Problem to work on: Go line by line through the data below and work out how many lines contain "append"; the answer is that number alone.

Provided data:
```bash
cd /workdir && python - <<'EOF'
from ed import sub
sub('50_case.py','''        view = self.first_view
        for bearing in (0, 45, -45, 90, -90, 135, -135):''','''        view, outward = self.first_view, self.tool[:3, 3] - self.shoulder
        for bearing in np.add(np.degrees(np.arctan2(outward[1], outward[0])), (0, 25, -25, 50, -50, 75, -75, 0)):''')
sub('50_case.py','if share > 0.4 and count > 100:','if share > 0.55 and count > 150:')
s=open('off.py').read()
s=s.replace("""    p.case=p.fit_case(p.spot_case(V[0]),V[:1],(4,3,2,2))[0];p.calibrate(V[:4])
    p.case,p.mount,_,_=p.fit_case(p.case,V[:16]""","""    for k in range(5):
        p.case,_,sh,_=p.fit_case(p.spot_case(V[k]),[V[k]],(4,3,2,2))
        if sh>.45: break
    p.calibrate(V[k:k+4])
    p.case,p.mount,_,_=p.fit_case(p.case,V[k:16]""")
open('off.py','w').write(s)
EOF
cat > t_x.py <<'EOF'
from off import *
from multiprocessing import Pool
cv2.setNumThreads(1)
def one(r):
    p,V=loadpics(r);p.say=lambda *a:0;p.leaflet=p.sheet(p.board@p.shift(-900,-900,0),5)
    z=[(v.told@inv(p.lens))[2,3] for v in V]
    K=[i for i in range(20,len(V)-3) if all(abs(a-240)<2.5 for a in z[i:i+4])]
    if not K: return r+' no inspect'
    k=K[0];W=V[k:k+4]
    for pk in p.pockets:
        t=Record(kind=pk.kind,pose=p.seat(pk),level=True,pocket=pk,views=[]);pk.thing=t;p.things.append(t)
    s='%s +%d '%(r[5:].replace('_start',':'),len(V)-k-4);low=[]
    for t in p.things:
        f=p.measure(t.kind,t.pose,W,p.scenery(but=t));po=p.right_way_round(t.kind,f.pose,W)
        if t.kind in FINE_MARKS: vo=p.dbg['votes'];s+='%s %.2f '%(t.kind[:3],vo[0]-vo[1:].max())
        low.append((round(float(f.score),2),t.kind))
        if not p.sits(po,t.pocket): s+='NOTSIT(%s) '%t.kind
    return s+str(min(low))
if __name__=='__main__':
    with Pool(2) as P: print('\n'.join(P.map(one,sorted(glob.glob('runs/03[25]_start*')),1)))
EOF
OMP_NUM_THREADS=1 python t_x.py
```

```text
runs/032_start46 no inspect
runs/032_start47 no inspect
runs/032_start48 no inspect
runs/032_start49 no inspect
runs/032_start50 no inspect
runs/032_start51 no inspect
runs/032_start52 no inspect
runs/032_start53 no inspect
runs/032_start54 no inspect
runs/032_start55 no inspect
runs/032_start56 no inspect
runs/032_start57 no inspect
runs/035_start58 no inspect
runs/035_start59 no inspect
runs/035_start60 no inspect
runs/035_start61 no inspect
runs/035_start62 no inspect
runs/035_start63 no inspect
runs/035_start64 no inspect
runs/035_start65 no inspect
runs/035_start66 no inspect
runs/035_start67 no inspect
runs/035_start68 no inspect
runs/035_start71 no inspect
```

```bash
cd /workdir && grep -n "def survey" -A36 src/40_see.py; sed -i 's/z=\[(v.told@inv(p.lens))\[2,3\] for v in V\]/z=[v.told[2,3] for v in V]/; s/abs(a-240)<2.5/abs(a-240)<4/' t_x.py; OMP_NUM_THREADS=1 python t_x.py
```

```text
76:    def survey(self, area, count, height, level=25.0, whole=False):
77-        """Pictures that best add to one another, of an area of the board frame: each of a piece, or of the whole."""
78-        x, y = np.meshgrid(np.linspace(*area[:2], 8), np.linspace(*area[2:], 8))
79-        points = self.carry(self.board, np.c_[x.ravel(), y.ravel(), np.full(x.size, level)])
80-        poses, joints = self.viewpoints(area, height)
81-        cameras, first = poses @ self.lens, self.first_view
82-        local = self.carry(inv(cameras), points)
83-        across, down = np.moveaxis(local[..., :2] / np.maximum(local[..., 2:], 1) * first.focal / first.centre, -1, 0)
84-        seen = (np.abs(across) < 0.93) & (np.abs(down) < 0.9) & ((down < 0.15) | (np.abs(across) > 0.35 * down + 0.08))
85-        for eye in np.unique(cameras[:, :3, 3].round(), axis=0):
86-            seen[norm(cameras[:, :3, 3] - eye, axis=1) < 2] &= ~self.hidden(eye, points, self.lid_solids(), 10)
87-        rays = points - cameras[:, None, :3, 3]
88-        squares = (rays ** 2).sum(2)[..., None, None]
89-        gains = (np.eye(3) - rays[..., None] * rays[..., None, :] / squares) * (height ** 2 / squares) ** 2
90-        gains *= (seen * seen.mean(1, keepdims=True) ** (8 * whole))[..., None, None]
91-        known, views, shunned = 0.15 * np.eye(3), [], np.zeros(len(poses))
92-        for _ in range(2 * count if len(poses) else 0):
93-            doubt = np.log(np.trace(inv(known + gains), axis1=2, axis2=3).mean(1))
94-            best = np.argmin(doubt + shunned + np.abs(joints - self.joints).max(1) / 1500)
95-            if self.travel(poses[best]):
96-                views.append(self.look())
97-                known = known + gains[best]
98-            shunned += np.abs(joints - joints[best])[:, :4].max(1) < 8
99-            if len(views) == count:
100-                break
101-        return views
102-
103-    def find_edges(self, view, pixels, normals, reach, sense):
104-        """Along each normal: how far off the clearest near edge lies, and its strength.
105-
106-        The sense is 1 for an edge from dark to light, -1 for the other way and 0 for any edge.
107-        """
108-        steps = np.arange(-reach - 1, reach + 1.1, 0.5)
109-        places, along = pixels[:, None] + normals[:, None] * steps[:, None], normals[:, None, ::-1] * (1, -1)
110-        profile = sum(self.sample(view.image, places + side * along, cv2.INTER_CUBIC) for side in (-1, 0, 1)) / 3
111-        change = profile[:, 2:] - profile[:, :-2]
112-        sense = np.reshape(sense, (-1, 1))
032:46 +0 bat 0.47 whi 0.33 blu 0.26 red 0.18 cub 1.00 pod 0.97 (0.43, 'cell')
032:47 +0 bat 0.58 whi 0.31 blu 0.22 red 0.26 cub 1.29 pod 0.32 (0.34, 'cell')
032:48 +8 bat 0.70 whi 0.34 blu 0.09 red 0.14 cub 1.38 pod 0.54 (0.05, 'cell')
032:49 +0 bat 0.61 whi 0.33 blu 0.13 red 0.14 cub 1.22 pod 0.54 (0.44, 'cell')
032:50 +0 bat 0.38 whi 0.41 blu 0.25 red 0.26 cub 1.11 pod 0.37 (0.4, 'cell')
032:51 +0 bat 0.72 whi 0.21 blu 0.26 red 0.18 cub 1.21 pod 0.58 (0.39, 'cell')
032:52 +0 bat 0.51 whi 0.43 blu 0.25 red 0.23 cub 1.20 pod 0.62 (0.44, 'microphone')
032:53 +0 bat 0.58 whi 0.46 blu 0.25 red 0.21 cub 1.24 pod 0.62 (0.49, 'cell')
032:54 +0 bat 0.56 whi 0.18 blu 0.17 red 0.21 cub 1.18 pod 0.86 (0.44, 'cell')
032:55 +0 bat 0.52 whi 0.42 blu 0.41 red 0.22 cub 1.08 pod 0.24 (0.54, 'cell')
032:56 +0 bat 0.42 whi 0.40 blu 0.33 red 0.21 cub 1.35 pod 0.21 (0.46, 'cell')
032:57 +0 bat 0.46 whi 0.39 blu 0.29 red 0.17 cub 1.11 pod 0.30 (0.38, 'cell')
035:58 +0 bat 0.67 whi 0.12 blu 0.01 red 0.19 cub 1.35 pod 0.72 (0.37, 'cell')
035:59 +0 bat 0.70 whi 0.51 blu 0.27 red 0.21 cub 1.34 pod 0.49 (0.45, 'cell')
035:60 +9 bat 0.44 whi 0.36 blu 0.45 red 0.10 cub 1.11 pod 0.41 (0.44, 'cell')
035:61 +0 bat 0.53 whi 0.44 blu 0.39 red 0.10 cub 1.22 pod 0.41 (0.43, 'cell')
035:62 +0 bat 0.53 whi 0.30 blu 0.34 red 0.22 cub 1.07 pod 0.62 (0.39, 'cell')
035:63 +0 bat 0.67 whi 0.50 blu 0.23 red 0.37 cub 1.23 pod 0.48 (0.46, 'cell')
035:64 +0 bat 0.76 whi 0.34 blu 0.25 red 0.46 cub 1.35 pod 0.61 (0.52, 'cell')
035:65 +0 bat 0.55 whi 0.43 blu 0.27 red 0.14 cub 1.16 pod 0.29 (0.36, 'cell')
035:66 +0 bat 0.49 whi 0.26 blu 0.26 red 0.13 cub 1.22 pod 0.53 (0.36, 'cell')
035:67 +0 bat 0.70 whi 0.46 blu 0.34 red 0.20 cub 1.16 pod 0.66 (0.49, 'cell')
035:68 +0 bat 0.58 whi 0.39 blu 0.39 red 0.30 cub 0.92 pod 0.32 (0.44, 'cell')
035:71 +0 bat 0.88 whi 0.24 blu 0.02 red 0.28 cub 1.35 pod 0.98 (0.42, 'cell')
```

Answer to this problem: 3